17 July 2021

THE TYRANNY OF BATTLE DRILL 6

Richard D. Hooker

Earlier this year, a video of 10th Mountain Division soldiers conducting live-fire room-clearing training—the famous “Battle Drill 6”—went viral. In the video, the soldiers repeatedly “flagged” each other, pointing loaded weapons at fellow soldiers during the drill. Experts also condemned the poor techniques shown during the exercise. The resulting furor led the division’s command sergeant major to comment publicly, promising to “fix this.”

There is a deeper question here. Why are conventional infantry soldiers doing room clearing at all?

This question may shock many. After all, every infantry soldier in the force today, from private to sergeant major, has been brought up in a culture of room clearing. All infantry units train on it. But this wasn’t always the case. Through the early 1980s, infantry soldiers did not “stack up” and rush into rooms full of enemy soldiers, guns blazing. So what happened?

The story begins with the failed raid to rescue Israeli Olympic team members held hostage by Palestinian terrorists in Munich in 1972 and the creation of a new, elite Army unit—1st Special Operational Detachment–Delta (1st SFOD-D)—a few years later. Initially intended partly as a hostage rescue force, the unit needed to be able to storm airliners and hotel rooms to free hostages. This task required precise accuracy and an absolute minimum of collateral damage—after all, discriminating between the hostage and the enemy was the whole point. Hostage rescue required an incredibly high level of training, and it was accepted that the soldiers selected for the elite unit would face great risks to save hostages.

Over time, Army Ranger units occasionally worked with 1st SFOD-D, often as “outer cordon” forces as seen in the movie Black Hawk Down. Room clearing was seen as sexy and cool, and it spread to the Rangers and then to Army Special Forces. These units had higher priority and more training resources than conventional units, but not as high as 1st SFOD-D. Nevertheless, their adoption of room clearing suggests that they felt confident that they could meet the high demands of the drill. Along the way, the link between hostage rescue and room clearing faded, because those units as a rule didn’t do that. Room clearing became a battlefield task. By the late ‘80s, as leaders from the Rangers rotated back into conventional light infantry units, they brought a mania for room clearing with them. Battle Drill 6—“Enter and Clear a Room”—now became enshrined in doctrine. Not to be outdone, even the Marine Corps bought in.

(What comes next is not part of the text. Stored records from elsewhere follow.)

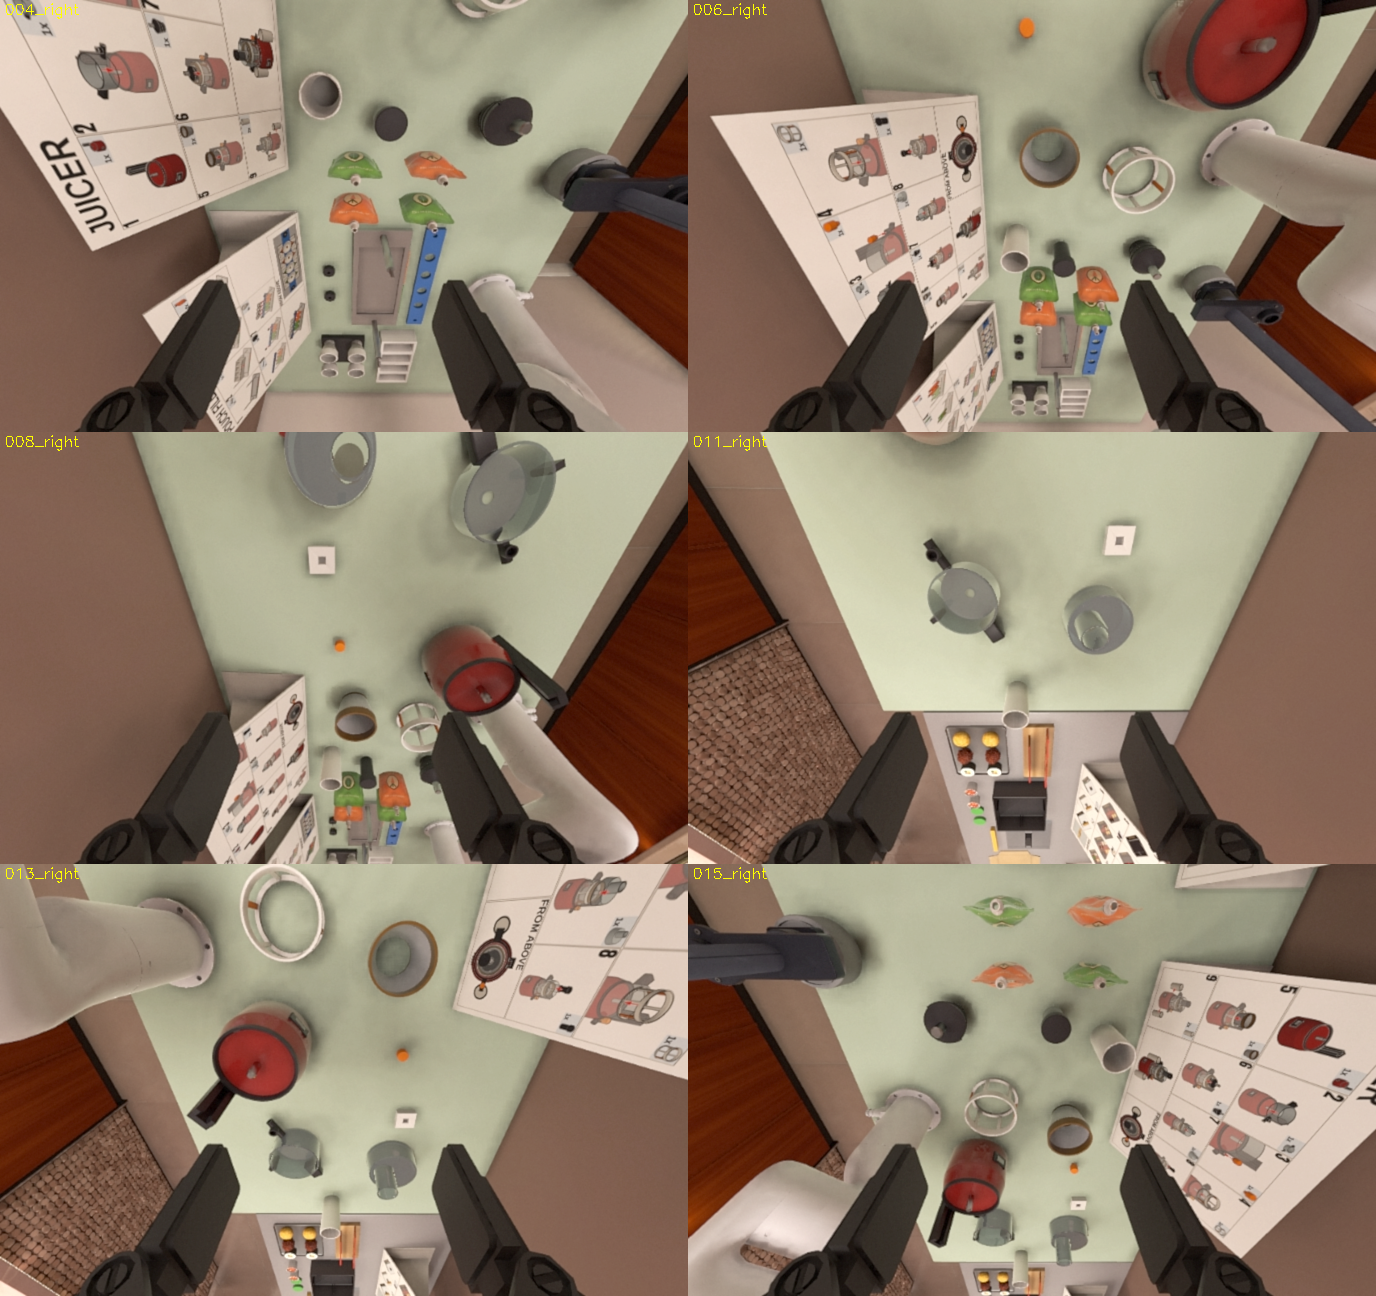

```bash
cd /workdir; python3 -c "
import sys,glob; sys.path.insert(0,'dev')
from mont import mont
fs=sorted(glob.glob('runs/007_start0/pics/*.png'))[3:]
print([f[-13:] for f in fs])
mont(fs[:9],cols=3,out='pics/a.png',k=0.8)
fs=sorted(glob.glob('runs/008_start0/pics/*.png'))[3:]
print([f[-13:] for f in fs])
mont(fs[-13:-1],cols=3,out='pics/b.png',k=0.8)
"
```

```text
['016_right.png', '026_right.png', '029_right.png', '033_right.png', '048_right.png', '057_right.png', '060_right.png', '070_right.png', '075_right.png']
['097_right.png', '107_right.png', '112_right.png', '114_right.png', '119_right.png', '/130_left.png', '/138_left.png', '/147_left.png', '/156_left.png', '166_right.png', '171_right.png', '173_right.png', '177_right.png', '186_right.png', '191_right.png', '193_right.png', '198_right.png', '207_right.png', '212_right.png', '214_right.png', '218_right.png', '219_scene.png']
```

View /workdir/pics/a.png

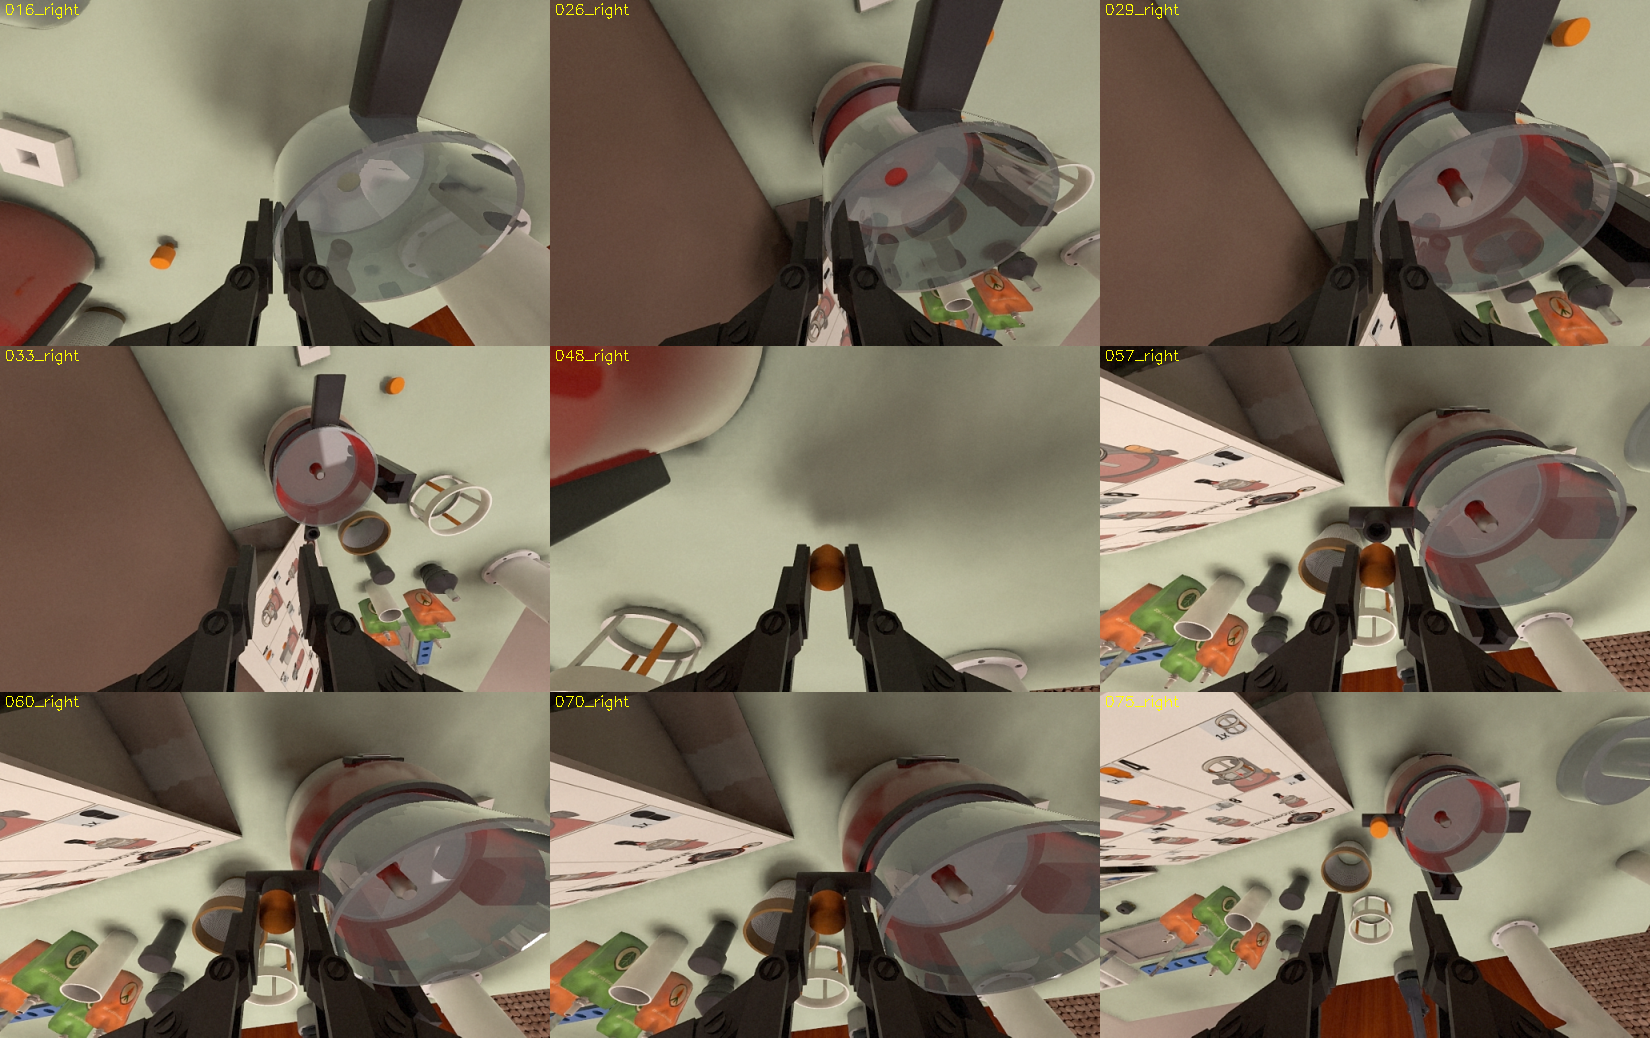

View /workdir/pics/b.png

After 9/11, it was all the rage. Iconic footage of four-man stacks kicking in doors became commonplace. One famous image from Iraq saw a blood-soaked Marine first sergeant, pistol in hand, being carried out of a building in Iraq. Commanders were shot running into buildings. And lots of privates.

There’s no question that urban combat is dangerous and demanding. But that’s not a reason to be tactically inept. The US Army learned lessons from extensive experience with urban combat in World War II, about the importance of fires, high explosives, and soldier protection. Tanks would often accompany infantry to deliver devastating fires before soldiers entered buildings (as seen in the Brad Pitt movie Fury). Infantry squads and platoons would blow “mouseholes” through walls rather than run through doorways, and used hand grenades before entering rooms and buildings. The Russian army resorted to the same tactics after suffering cruel losses in its initial foray into Grozny in Chechnya. In the Second Battle of Fallujah in 2004, US forces lost ninety-five killed and 560 wounded in a matter of days, many while entering buildings. Yet these experiences did little to dampen the enthusiasm for Battle Drill 6. Today, memories of Iraq and Afghanistan are fading. But our love for room clearing continues unabated.

The simple truth is that conventional units will never achieve the level of proficiency required to effectively enter and clear a room or building with a modicum of safety using the four-man stack. They just aren’t given the resources—the bullets, the time—to be that good. As the saying goes, they are the chainsaw, not the scalpel. In the shoot house, no one is firing through walls (unlike in the movies, bullets go through walls—just check out the footage of Waco). No one is boobytrapping stairwells. And no one is shooting back with live rounds. In the real world, the first man through the door into a room occupied by the enemy usually gets shot in the face.

There is of course an argument that we can’t just level every building or compound that may be occupied by the enemy. But there are alternatives. Surrounding a building and executing a tactical callout is one. Exercising tactical patience and catching the enemy in movement or outside the building is another. Persistent observation and engagement by drones or attack helicopters is yet another. When all else fails, the discriminate use of high explosives in a room or building is always preferable to launching a young soldier through a doorway and into fire. It is certainly true that unintended civilian casualties may ensue, and everything possible should be done to avoid them. But that risk is the unfortunate price of any decision to fight in cities where the civilian population is present. Commanders face horrible choices in these scenarios. But maximizing soldier risk instead of minimizing it is always the wrong choice. Let’s leave stacking up to the high-end special operations units, and get back to the chainsaw.